CS: Wir sind mit enormen Spannungen konfrontiert. Sehr wichtig ist, dass wir gemeinsam den Kampf sowohl für die Solidarität mit dem ukrainischen Widerstand sowie die demokratische Kontrolle ihrer Unterstützung und der Budgets – der sozialen und ökologischen Budgets – als auch gegen die Idee führen, dass man die Ukraine nur unterstützen kann, indem man die Militärbudgets auf Kosten der sozialen und ökologischen Ausgaben ausweitet. Es geht also darum, zu zeigen, dass man an mehreren Fronten kämpfen muss (in Verbindung mit den progressiven Kräften in der Ukraine). Das ENSU-Netzwerk hat einen Text veröffentlicht, der diese Ausrichtung und ihre Dualität zum Ausdruck bringt, das heißt, sowohl die Kontrolle der Militärbudgets als auch die Intensivierung der Solidarität mit der Ukraine gegen die Aggression zu fordern.[7] Man muss die heuchlerische Rhetorik entlarven, die den Krieg in der Ukraine ausnutzt, um die Militarisierung der Köpfe, die Militarisierung der Gesellschaften, der Armeen – und die Logik der „Einflusszonen“ (die Putin betreibt) – voranzutreiben.

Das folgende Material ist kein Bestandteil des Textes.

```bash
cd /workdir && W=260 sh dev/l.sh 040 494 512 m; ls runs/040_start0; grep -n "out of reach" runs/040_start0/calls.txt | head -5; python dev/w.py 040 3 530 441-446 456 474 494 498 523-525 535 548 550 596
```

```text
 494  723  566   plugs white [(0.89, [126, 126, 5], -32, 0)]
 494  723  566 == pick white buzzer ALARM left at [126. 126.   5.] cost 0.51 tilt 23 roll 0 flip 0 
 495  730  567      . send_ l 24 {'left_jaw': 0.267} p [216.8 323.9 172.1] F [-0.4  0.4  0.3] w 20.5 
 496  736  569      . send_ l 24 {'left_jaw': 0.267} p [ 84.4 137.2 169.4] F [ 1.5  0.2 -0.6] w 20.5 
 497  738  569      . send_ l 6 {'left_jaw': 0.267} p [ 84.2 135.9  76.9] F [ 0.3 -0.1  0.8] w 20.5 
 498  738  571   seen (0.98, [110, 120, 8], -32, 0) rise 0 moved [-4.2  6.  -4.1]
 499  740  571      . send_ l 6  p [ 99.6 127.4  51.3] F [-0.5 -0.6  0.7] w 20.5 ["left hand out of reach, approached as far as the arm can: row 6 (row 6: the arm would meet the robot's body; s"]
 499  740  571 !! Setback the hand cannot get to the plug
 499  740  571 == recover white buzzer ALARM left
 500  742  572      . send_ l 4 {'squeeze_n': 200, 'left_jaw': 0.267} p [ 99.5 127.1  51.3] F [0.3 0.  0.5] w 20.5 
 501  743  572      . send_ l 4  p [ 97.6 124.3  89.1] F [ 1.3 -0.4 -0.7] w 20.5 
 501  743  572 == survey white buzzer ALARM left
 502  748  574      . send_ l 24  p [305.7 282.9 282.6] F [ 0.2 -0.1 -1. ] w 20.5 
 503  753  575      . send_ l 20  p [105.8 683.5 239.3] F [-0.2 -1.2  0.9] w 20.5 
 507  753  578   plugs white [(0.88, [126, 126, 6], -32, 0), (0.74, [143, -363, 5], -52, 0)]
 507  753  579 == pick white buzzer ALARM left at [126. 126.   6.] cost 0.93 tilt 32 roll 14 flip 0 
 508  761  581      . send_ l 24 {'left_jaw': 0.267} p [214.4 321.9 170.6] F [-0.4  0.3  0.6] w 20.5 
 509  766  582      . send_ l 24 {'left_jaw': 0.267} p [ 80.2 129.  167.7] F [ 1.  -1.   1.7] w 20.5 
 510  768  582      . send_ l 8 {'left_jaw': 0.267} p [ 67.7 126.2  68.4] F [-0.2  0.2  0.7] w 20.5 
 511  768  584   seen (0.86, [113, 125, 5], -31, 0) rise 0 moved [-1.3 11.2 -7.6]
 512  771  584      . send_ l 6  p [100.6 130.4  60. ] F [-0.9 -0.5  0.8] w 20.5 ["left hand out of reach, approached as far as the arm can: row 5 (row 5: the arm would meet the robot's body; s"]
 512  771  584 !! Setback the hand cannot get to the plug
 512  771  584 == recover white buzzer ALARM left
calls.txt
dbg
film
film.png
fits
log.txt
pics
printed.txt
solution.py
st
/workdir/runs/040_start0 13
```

Wir müssen die Politik jedes Landes analysieren, egal ob es Mitglied der NATO ist oder nicht. Denn jedes NATO-Mitglied ist autonom in Bezug auf die Frage, was es als Hilfe für die Ukraine leistet und was es an Waffen produziert und wofür. Es gilt also klarzustellen, welche Solidarität und welche politische Logik wir wollen: Nein zu Waffen für Israel und die mit Frankreich verbundenen afrikanischen Staaten, ja, um der Ukraine zu helfen.
Gleichzeitig gibt es auf der Linken einen großen Nachholbedarf an politischen Debatten darüber, was die Transformationen Russlands und Chinas im Rahmen der kapitalistischen Globalisierung nach 1989 darstellten – und über den Pseudo-Multilateralismus“, der angeblich antiimperialistisch sei. Es geht darum, den geopolitischen und „campistischen“ Sichtweisen – die sich für einen Hauptfeind entscheiden und über die „Feinde meiner Feinde“ schweigen – einen Internationalismus von unten entgegenzusetzen. Das ist Teil der europäischen politischen Herausforderungen, die wir organisch mit den fortschrittlichen Kräften in der Ukraine und denen, die sich mit ihnen in Russland solidarisieren, teilen müssen. Leider treibt die zunehmend faschistische Repression in Russland letztere ins Exil, steckt sie ins Gefängnis oder bringt sie um. Gleichzeitig tragen die von Putins Kräften in der Ukraine begangenen Verbrechen gegen die Menschlichkeit zum antirussischen Hass bei, der in einigen Linken als „ukrainischer Nationalismus“ stigmatisiert wird, während diese gleichzeitig der Meinung sind, dass das ukrainische Volk seinen Widerstand aufgeben sollte.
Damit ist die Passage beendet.